The complaint about SALT provision
- I considered Ms J’s contact with the Council in May 2024 should have alerted it to deficiencies in its monitoring of Mr K’s SALT provision. At that point in time:
- it had left unchanged the description of Mr K’s SALT provision in his Plan, since December 2021;
- consequently, it had not specified what the SALT service would provide beyond an “initial block” of provision, due to expire in early 2022;
- it had no evidence of the termly reviews the Plan said the SALT service would undertake;
- it had no evidence of the SALT service compiling annual reports;
- it had no evidence of the extent to which the SALT service liaised with Mr K’s tutor. So, it also had no evidence showing to what extent the tutor embedded the SALT service recommendations in their work.
- The Council should therefore have used the opportunity afforded by Ms J’s contact, and her complaint which followed a month later, to assess whether it was fulfilling the duty it owed to Mr K that he receive SALT in line with his Plan. Its failure to update the relevant part of Mr K’s Plan since December 2021 would have complicated that assessment. But it did not prevent it asking for meaningful up-to-date information from the SALT provider to clarify what provision Mr K had received and what he needed moving forward.
- But the Council failed to take that opportunity. While it sent an email to the SALT provider in May 2024, this was inadequate in response to the matters listed in paragraph 44. So, it received an inadequate reply in response.

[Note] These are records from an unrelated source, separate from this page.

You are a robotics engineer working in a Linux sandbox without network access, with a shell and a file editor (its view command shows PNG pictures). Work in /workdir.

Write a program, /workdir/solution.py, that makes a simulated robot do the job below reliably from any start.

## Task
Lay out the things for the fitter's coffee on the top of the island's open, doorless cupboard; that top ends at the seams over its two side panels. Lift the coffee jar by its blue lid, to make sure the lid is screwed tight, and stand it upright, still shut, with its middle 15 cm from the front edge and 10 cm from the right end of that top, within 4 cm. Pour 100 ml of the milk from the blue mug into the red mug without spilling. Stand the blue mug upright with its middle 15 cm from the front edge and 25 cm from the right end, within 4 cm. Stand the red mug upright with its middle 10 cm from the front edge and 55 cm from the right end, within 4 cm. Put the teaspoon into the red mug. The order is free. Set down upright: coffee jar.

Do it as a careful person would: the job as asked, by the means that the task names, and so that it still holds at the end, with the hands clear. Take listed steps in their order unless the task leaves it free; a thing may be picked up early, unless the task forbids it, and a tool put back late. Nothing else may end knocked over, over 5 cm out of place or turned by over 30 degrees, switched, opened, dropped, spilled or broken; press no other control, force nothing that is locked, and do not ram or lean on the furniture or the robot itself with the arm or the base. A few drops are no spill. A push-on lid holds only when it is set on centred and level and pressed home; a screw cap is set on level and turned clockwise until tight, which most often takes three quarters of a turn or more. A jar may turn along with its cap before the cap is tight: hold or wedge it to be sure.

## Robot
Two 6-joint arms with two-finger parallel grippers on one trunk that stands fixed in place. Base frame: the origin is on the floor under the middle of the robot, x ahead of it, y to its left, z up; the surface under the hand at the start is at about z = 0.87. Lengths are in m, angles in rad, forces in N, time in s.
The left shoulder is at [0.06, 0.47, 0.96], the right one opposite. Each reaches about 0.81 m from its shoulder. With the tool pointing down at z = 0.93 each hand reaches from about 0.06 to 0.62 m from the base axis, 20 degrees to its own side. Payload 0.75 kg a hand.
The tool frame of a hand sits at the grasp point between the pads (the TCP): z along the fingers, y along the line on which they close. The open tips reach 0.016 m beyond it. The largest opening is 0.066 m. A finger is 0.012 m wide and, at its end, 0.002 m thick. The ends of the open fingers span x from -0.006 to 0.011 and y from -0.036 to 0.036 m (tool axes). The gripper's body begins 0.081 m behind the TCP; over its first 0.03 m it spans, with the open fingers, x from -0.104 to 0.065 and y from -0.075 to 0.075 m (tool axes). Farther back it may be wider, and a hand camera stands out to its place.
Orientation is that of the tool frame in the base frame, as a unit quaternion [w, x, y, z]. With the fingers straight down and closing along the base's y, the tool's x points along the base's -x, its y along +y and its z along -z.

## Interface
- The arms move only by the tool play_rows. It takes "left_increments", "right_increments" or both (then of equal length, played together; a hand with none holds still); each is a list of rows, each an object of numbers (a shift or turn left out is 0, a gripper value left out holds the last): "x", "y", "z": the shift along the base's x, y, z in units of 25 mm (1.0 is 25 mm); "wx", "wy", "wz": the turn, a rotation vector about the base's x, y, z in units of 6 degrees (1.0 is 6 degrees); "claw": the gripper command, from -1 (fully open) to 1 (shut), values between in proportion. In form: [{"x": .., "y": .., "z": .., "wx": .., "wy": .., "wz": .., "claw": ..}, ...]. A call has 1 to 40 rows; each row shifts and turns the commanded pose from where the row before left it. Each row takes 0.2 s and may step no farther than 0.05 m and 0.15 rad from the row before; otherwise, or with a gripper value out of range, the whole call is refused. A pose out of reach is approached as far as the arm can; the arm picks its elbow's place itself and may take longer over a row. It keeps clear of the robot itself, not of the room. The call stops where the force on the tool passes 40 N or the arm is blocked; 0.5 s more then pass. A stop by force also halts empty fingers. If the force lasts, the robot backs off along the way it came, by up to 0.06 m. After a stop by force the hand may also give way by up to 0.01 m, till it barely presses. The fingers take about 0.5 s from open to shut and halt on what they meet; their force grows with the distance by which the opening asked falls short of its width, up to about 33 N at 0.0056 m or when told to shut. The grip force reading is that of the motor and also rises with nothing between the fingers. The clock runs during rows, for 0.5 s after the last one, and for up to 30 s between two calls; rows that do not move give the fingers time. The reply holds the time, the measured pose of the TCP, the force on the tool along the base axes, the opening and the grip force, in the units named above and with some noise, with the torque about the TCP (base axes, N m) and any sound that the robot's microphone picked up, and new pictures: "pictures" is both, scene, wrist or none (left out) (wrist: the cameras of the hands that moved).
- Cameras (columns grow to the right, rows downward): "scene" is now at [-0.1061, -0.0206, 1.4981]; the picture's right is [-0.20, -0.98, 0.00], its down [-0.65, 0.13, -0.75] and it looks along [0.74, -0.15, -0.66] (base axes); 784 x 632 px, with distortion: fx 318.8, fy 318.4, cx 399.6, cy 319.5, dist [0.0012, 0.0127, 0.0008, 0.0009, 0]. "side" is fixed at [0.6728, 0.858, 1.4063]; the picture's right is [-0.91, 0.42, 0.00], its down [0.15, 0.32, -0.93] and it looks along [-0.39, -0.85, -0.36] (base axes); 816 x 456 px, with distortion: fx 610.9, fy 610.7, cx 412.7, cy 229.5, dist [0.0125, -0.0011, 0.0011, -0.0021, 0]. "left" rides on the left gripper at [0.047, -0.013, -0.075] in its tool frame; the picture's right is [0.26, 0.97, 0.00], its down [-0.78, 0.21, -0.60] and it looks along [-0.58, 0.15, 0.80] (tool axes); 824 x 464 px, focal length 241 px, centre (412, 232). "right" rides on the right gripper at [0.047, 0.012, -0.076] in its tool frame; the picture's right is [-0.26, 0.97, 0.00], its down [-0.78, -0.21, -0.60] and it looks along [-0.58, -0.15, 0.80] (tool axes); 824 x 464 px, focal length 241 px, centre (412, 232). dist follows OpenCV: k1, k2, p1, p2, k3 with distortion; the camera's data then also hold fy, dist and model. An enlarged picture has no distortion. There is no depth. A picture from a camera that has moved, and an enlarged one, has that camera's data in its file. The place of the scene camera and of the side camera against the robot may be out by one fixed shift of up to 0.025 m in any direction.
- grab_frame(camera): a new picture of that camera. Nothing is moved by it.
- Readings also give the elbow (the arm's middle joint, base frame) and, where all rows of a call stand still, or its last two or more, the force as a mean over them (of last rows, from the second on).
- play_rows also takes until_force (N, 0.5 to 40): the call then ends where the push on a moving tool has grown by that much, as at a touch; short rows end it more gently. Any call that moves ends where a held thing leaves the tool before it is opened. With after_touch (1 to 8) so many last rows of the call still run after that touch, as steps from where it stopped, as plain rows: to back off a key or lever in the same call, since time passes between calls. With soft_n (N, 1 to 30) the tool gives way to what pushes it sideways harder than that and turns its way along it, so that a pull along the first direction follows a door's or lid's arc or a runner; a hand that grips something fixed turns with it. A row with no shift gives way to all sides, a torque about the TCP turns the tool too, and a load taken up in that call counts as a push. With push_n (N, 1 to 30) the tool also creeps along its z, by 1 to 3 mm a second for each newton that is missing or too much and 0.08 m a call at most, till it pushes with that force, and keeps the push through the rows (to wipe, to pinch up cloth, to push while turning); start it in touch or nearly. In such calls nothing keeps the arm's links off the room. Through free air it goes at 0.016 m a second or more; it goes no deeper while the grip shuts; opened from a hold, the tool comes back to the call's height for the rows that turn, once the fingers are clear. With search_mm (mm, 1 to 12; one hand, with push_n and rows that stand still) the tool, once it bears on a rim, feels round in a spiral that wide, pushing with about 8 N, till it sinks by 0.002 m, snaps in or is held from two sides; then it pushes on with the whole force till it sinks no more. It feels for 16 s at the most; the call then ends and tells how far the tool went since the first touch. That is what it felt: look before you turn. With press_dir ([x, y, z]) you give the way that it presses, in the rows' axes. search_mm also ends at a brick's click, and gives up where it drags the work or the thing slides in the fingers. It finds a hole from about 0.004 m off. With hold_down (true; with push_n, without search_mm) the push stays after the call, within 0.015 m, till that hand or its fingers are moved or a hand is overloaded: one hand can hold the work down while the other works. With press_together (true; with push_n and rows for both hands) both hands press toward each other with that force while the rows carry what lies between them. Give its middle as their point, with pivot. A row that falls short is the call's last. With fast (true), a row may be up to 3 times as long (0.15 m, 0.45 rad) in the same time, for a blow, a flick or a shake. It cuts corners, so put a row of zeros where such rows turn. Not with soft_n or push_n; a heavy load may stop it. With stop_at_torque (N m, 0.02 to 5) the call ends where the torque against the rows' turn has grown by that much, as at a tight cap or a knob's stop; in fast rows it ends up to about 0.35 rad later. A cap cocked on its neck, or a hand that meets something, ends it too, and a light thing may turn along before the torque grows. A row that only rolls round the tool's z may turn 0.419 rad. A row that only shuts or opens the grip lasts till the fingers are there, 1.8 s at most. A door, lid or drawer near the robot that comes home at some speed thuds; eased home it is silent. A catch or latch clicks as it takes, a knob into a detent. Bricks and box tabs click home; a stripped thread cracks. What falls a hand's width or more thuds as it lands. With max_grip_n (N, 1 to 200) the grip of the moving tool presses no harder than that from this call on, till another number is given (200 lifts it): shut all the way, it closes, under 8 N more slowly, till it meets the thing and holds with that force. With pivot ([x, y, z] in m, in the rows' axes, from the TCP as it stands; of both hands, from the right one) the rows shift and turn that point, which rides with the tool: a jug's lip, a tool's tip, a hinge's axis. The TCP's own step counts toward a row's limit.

- It was not clear to me why K’s case returned to the PFA Panel in July 2024, after an apparent absence of two years. But I noted that referral contained out-of-date information about Mr K’s need for SALT. So, the Council missed another opportunity to find out what SALT Mr K had received and needed going forward. There was no record the senior officers who sat on that Panel raised any concerns about this. So, they too were culpable for not noticing, or addressing, the omissions listed in paragraph 44.
- When the case returned to the Panel a month later, this pattern of not considering Ms J’s legitimate concerns continued. The Panel neither asked for, nor received, any information about Mr K’s SALT needs and provision.
- That said, I recognise the Panel at least identified a need to review Mr K’s SALT as part of an annual review. It asked its Case Officer to arrange it for early in the 2024 Autumn term. But the Council did not follow up its action. Something that shows there was a wider failing by the Council to monitor the services it provided to Mr K.
- Because even if Ms J had not raised concerns about Mr K’s SALT provision, the Council had a duty to review his Plan by December 2024. This was a particularly important review, as it would be the last scheduled review before Mr K turned 25. This meant the Council not only had to ensure it reviewed its education provision to Mr K (including his SALT provision) but also engaged in transition planning. Its SEN service had to work with adult social care colleagues taking over sole funding of Mr K’s needs. The services needed to consider if any of the support provided by the education service should continue in order to meet Mr K’s social care needs.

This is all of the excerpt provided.